A Guerra do Golfo foi a primeira marcada pelo uso extensivo de tecnologia e aos soldados não restou quase nada para fazer, muita gente erroneamente entra no cinema esperando ver batalhas mas essa guerra não foi assim, o filme utiliza isso para se aprofundar na psique dos soldados, de como o tédio e o isolamento os afeta e também rende várias cenas de humor. Mas além das situações cotidianas, Mendes também revela alguns aspectos perturbadores como a demonstração de racismo durante a exibição de Apocalipse Now e nas diferenças entre as classes, com o conflito entre o ignorante soldado redneck vivido por Evan Jones e os outros nitidamente mais abastados. Há de se destacar também no elenco de apoio o ótimo Peter Sarsgaard que vive o enigmático e desequilibrado Troy, o oscarizado Jamie Foxx não me impressionou mas a culpa é mais do roteiro, seu sargento não foge do clichê e ainda possui uma fala nitidamente voltada para aliciar jovens espectadores a se alistarem.

Muito se criticou Mendes por não utilizar o filme para comentar a atual situação no Iraque, mas se engana quem pensa que é um trabalho puramente de entretenimento. Apesar de não ser o foco do filme, há críticas à incompetência e até desumanidade do exército americano, mostrando os soldados sendo usados para testar drogas não aprovadas, aos próprios preconceitos e hipocrisia americanas, e ainda mais presente são as inúmeras menções à Guerra do Vietnã, fica impossível não estabelecer o paralelo entre o que acontece hoje e o que aconteceu nos anos 70 apesar dele não fazer isso de maneira direta.

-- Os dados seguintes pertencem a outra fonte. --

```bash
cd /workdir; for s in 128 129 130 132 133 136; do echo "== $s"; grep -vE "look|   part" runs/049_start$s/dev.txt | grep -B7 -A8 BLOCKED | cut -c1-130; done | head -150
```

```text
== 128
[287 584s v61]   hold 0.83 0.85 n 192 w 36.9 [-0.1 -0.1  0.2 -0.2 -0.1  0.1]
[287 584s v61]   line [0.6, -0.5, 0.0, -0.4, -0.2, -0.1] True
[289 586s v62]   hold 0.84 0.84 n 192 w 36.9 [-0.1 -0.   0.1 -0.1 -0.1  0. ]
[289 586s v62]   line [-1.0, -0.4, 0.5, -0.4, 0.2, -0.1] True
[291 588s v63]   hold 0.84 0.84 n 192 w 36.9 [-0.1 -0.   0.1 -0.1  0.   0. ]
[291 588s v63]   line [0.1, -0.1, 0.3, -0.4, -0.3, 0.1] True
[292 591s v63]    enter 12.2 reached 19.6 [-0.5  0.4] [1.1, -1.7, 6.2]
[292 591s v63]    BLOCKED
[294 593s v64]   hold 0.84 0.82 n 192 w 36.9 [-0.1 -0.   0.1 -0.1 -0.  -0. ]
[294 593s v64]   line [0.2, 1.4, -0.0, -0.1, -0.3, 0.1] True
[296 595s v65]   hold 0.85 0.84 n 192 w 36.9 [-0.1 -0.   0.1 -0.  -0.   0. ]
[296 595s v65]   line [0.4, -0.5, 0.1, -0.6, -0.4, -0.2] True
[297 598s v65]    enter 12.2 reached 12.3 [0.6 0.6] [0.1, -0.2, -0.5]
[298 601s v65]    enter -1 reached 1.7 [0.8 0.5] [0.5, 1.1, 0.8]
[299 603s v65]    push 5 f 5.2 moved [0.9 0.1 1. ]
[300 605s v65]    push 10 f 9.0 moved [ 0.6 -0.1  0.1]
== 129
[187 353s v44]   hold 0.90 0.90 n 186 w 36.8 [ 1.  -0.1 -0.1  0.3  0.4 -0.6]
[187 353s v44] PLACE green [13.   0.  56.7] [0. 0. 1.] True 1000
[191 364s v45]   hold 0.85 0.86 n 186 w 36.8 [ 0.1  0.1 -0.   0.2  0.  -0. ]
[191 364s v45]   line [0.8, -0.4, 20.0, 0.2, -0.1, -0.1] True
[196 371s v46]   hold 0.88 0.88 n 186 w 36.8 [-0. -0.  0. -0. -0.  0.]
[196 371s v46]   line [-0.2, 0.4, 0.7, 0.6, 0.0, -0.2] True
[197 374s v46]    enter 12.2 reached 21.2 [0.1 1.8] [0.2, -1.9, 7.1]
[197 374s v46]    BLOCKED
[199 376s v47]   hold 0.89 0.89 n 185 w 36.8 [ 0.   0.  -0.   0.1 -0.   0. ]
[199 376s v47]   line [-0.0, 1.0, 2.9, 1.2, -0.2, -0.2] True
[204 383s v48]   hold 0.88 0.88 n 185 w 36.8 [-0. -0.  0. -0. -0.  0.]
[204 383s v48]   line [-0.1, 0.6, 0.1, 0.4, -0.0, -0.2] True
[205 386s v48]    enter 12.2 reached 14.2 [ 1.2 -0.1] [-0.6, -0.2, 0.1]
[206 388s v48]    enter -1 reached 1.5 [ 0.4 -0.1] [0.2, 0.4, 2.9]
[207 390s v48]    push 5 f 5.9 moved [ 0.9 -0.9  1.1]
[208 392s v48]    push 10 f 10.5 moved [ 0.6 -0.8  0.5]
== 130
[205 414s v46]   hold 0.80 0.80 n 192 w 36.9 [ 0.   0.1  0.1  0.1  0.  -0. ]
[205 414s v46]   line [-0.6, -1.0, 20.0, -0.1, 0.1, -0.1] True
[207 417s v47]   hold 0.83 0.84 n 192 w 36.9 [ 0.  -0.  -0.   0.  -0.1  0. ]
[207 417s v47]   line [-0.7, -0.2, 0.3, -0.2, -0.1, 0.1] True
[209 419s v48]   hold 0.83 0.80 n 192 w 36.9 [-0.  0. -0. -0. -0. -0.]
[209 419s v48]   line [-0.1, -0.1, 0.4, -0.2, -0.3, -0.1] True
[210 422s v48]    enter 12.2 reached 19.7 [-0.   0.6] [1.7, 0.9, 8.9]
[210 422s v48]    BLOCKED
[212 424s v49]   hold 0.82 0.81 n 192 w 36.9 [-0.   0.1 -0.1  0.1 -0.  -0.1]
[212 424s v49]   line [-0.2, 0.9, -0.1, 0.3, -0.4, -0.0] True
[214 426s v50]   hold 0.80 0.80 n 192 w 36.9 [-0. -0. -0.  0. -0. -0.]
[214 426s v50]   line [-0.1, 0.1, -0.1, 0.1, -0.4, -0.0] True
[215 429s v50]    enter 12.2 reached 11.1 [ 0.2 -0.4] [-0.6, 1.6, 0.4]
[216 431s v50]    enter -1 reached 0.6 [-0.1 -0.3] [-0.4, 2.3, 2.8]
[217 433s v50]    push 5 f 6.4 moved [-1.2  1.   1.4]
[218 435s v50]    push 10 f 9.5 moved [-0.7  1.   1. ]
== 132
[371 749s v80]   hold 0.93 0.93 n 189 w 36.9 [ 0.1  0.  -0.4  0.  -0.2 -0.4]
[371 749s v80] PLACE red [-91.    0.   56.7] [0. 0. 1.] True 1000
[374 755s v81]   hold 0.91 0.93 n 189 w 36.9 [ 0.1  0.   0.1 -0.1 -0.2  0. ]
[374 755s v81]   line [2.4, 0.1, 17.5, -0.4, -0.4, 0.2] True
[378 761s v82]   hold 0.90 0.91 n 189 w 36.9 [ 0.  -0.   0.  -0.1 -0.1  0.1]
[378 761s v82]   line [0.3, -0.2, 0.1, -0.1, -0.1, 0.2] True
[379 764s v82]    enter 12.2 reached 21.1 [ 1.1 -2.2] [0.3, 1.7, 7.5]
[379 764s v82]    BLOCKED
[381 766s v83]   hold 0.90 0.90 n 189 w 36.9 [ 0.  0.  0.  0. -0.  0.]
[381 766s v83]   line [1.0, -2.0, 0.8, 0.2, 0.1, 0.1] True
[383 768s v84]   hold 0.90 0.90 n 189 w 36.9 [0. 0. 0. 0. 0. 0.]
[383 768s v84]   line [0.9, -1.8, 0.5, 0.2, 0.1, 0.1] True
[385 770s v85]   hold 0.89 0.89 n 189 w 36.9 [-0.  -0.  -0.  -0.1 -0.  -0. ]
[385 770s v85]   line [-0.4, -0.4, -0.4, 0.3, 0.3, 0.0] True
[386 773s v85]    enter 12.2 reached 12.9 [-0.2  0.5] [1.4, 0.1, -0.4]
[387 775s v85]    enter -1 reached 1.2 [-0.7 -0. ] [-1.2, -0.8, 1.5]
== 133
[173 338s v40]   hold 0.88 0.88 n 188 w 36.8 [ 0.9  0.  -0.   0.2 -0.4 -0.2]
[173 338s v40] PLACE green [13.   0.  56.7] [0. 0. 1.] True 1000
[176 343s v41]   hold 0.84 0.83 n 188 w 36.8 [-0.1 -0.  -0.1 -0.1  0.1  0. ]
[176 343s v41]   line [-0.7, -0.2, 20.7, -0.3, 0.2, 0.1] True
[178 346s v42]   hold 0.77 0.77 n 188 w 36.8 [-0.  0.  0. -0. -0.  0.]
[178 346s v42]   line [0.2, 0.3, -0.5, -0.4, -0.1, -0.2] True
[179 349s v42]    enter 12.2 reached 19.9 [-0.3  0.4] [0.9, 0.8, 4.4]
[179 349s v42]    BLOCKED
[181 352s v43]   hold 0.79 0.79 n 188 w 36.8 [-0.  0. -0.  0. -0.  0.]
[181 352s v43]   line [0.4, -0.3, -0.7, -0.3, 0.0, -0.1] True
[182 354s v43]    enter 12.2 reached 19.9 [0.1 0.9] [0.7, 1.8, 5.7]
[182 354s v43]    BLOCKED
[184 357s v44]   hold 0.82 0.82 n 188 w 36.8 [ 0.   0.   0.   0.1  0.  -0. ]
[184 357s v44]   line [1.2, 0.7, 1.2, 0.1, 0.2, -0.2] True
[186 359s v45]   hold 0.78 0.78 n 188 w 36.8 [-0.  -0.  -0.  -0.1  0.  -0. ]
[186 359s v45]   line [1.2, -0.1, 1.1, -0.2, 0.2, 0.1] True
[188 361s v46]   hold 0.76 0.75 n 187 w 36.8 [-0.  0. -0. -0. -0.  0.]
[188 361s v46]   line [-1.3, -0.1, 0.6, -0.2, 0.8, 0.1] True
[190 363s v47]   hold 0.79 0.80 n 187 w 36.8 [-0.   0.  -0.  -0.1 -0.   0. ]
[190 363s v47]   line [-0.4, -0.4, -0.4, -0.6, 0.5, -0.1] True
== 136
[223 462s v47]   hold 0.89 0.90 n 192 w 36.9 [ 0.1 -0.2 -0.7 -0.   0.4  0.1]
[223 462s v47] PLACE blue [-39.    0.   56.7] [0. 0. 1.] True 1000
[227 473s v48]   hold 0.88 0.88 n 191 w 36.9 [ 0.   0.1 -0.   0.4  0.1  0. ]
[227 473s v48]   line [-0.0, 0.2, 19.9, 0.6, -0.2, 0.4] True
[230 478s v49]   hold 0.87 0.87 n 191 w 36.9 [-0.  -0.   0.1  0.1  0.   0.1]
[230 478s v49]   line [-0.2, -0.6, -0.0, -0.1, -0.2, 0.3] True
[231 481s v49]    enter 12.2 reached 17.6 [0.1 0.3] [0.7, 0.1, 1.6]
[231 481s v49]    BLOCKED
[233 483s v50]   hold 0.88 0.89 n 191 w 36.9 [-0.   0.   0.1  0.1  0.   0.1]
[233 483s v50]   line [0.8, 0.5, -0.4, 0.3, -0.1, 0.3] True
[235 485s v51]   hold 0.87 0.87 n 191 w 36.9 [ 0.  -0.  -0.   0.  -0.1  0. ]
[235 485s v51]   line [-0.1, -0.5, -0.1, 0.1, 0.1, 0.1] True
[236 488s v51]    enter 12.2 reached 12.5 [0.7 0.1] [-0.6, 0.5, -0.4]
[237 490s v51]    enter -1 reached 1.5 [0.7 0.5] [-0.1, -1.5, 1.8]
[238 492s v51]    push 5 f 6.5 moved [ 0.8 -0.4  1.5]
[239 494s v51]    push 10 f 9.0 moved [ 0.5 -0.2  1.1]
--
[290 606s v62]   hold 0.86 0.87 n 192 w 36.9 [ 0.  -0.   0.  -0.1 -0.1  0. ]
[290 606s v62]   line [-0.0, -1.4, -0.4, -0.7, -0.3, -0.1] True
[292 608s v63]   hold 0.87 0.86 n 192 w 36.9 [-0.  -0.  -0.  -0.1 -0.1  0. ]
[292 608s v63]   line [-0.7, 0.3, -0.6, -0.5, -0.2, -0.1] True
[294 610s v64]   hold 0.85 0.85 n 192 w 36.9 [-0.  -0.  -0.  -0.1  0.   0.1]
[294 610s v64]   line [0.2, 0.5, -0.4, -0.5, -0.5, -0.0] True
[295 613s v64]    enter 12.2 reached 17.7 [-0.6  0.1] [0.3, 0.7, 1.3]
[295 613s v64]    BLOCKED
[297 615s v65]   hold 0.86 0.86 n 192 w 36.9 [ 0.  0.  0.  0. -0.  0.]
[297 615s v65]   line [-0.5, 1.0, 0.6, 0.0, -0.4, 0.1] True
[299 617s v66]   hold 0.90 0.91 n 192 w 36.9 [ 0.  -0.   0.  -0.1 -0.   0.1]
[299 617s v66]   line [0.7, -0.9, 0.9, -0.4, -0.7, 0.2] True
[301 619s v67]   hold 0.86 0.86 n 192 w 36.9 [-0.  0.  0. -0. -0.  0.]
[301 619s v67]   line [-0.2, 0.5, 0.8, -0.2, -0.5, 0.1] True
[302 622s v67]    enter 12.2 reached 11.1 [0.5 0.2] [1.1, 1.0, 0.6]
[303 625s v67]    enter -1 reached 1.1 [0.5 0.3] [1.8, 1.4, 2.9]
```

Apesar de não ter tido a coragem de ser mais contundente em relação aos problemas políticos atuais, Soldado Anônimo é um dos melhores do ano pela excelente direção, pelas interpretações fortes e pelas imagens, a cena da chegada na região dos poços incendiados é a minha escolha para uma das belas vistas em 2005 e, sobre a Guerra do Golfo, é sem dúvida o filme mais relevante.